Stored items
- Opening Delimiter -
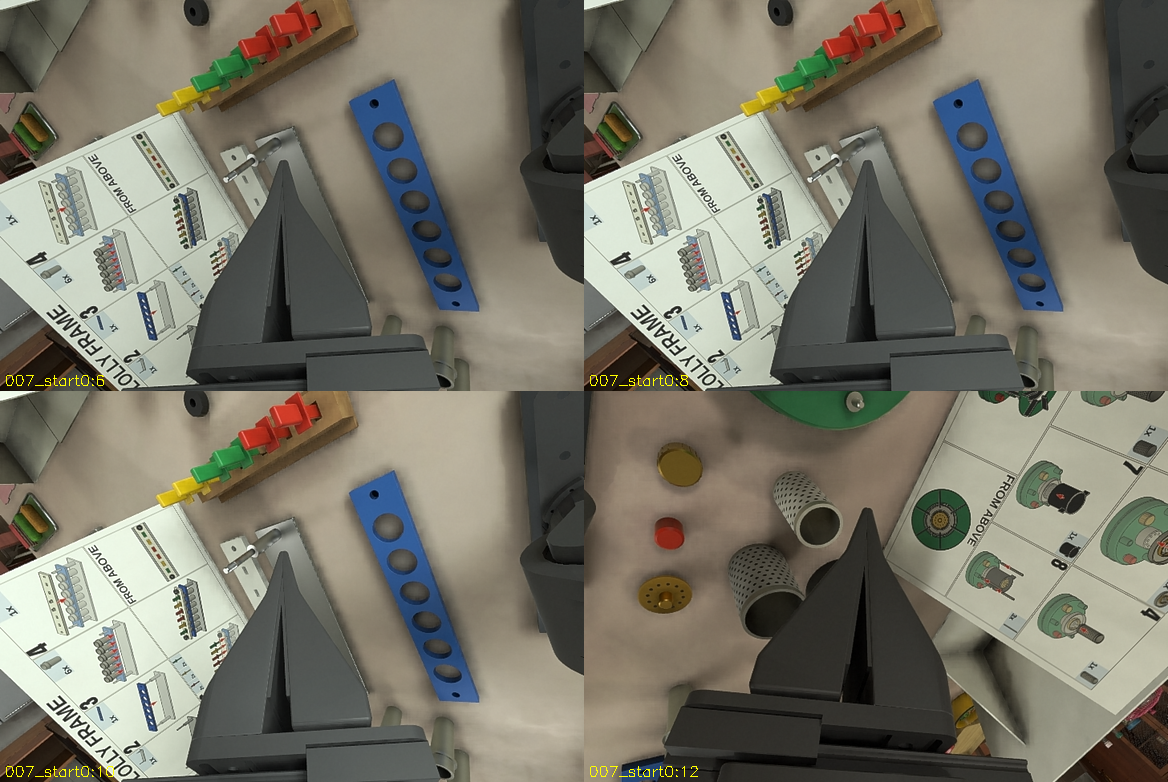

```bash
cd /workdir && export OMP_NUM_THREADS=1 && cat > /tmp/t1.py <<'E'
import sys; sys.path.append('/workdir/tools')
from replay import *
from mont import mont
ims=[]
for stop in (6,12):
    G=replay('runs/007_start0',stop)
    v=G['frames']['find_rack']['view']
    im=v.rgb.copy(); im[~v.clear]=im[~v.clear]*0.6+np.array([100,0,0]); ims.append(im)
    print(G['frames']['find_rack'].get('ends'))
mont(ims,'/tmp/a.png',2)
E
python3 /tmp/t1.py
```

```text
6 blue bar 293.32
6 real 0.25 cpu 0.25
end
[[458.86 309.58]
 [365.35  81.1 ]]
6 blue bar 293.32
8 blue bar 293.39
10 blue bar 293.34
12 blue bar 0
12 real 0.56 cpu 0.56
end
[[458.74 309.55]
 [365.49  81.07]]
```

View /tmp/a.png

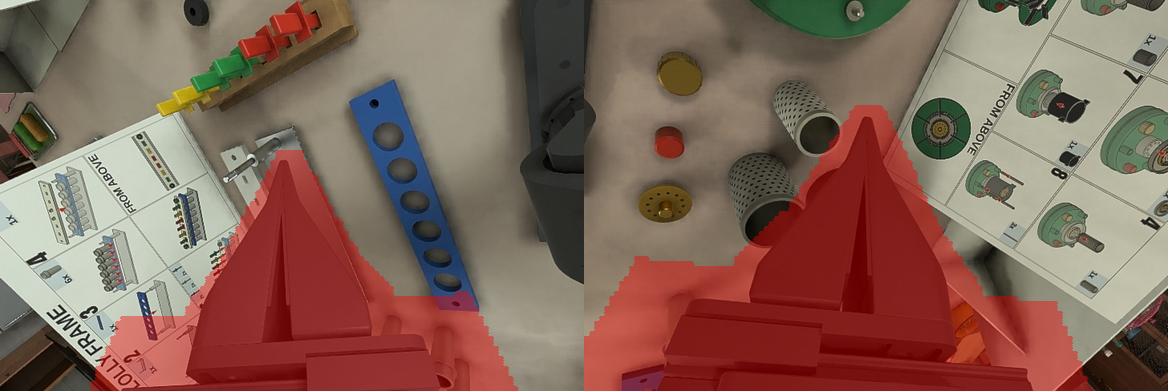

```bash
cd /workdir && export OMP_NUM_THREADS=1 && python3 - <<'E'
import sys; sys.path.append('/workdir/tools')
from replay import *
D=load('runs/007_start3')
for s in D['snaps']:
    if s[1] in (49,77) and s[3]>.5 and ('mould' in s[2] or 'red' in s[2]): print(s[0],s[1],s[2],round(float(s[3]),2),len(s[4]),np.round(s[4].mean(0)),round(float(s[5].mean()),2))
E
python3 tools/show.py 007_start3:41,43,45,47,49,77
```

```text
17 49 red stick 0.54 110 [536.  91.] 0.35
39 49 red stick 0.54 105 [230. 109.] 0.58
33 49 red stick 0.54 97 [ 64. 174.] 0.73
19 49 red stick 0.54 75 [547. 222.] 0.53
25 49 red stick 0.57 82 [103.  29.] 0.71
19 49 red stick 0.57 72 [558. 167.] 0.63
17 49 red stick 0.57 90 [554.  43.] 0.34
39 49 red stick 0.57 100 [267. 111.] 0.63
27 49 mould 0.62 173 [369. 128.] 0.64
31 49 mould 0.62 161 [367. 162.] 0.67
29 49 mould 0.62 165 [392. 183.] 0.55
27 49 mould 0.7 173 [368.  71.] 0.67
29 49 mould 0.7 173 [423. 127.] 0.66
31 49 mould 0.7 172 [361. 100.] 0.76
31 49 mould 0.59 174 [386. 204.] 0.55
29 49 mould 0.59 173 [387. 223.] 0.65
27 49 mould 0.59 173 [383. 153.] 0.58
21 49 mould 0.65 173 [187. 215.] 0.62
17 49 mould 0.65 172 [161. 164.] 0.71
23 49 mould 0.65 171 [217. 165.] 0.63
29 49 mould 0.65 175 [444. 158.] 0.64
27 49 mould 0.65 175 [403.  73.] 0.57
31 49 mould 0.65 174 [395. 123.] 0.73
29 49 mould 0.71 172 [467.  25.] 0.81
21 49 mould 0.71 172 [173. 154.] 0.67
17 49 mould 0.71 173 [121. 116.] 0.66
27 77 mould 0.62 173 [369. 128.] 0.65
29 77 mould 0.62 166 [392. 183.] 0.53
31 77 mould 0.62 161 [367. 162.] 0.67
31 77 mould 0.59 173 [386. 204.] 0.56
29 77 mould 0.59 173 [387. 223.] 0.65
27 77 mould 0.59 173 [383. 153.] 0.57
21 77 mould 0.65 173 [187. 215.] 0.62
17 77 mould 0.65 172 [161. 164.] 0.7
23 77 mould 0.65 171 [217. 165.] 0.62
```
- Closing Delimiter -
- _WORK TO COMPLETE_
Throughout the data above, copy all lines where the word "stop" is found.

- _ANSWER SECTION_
for stop in (6,12):
    G=replay('runs/007_start0',stop)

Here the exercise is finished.